Singkawang Media - Dinas Perhubungan (Dishub) Kota Singkawang bersama lintas sektor mengintensifkan sosialisasi dan pembinaan terhadap operasional odong-odong, khususnya yang masih menggunakan roda tiga. Pengusaha diminta segera beralih ke kendaraan roda empat demi keselamatan.
Langkah ini merupakan tindak lanjut dari Surat Keputusan (SK) Wali Kota tentang Operasional Angkutan Wisata. Dalam beleid tersebut, odong-odong roda tiga dinyatakan tidak lagi diperbolehkan beroperasi di jalan raya mulai 1 April mendatang.
Kepala Dinas Perhubungan Kota Singkawang, Eko Susanto, menegaskan pihaknya wajib mengimplementasikan aturan tersebut secara bertahap dan terukur.
“Sesuai dengan SK Wali Kota tentang Operasional Angkutan Wisata, kami di Dishub melakukan upaya implementasi. Kami memberikan batas waktu sampai akhir Maret. Sehingga per 1 April, kendaraan odong-odong roda tiga tidak dapat lagi beroperasi di jalan,” kata Eko, Rabu (11/2026).
Menurutnya, kendaraan odong-odong roda tiga tidak memenuhi standar persyaratan teknis dan laik jalan sebagaimana diatur dalam regulasi. Karena itu, masyarakat diminta beralih menggunakan angkutan wisata roda empat yang dinilai lebih aman.
“Dengan adanya SK ini, kendaraan odong-odong roda tiga sudah tidak bisa beroperasi lagi karena memang tidak sesuai dengan standar teknis dan laik jalan. Ke depan, masyarakat bisa memilih angkutan wisata roda empat yang lebih memenuhi aspek keselamatan,” ujarnya.
Sosialisasi ini melibatkan sejumlah unsur, mulai dari Kodim, Polres Singkawang melalui Satlantas, Subdenpom, Satpol PP, Dinas Kominfo hingga Dishub. Sasaran kegiatan tak hanya pemilik dan pengemudi, tetapi juga penumpang sebagai pengguna jasa.
Dishub mencatat saat ini terdapat 17 unit odong-odong yang beroperasi di Singkawang.
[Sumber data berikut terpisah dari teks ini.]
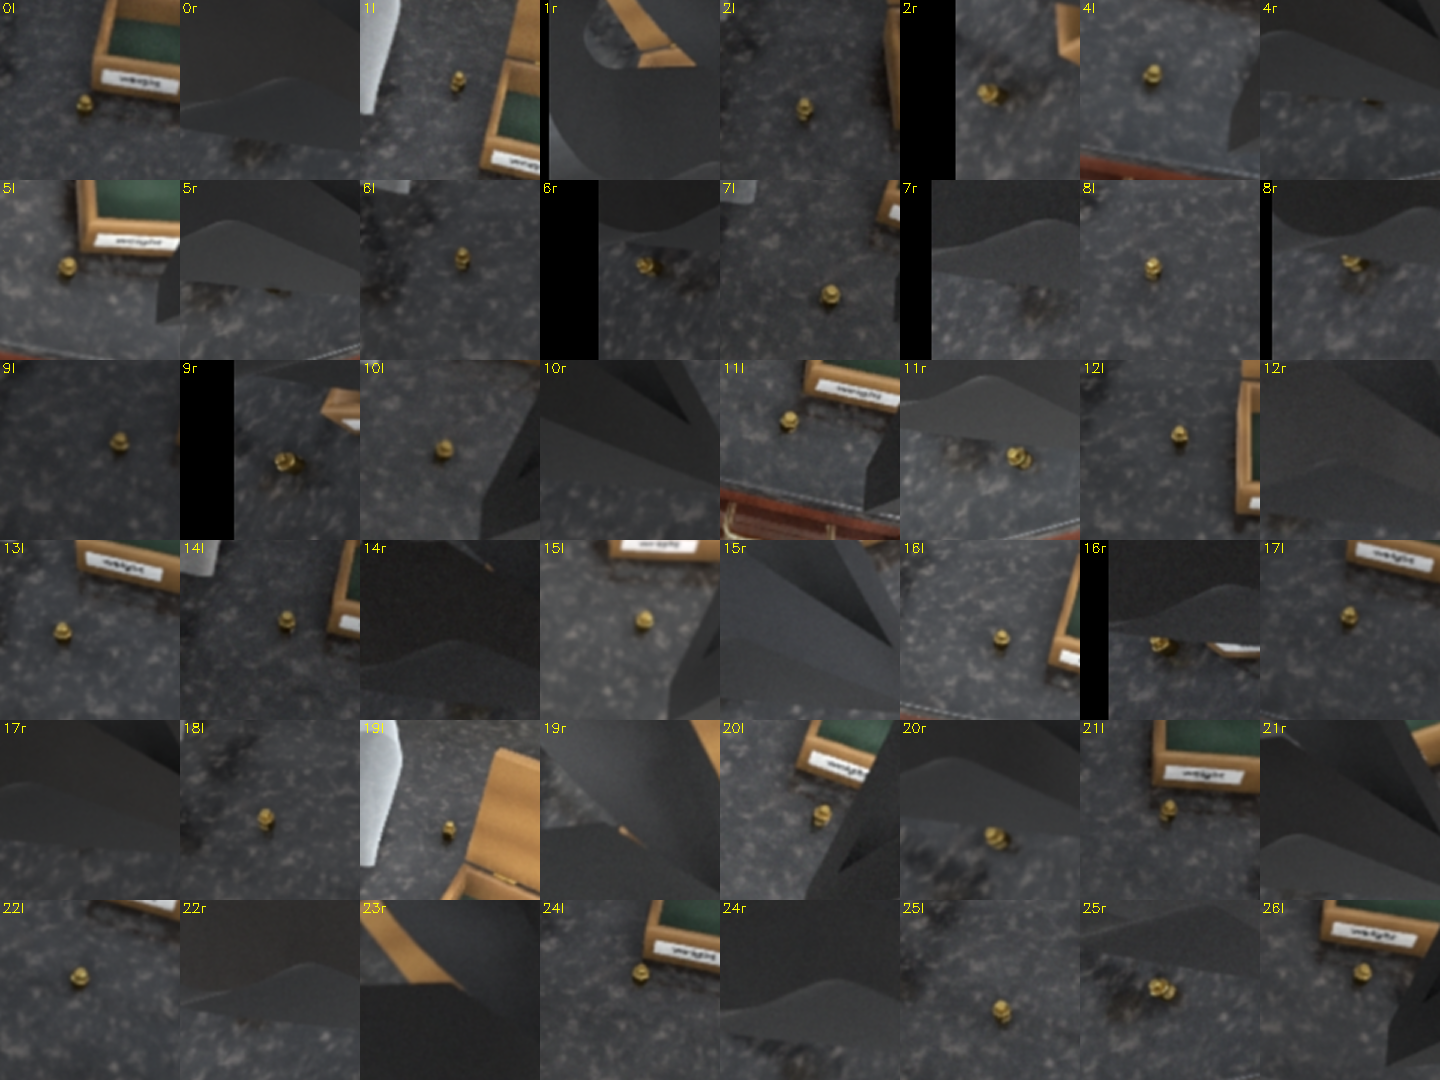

Dari jumlah itu, empat unit telah beralih ke roda empat, sementara 13 unit lainnya masih menggunakan roda tiga.
Kepada para pemilik dan pengemudi, Dishub memberikan masa transisi hingga akhir Maret agar dapat menyesuaikan diri dengan kebijakan tersebut. Selama masa tenggang, petugas fokus pada edukasi dan pembinaan.
“Selama masa batas waktu ini kami fokus pada edukasi dan sosialisasi. Eksekusi atau penertiban akan dilakukan setelah batas waktu yang kami berikan berakhir,” tegas Eko.
Kebijakan ini juga merupakan bagian dari implementasi Undang-Undang tentang Lalu Lintas dan Angkutan Jalan, khususnya dalam memperkuat aspek keselamatan pengguna jalan. Dishub berharap seluruh pelaku usaha mematuhi ketentuan tersebut demi keamanan bersama.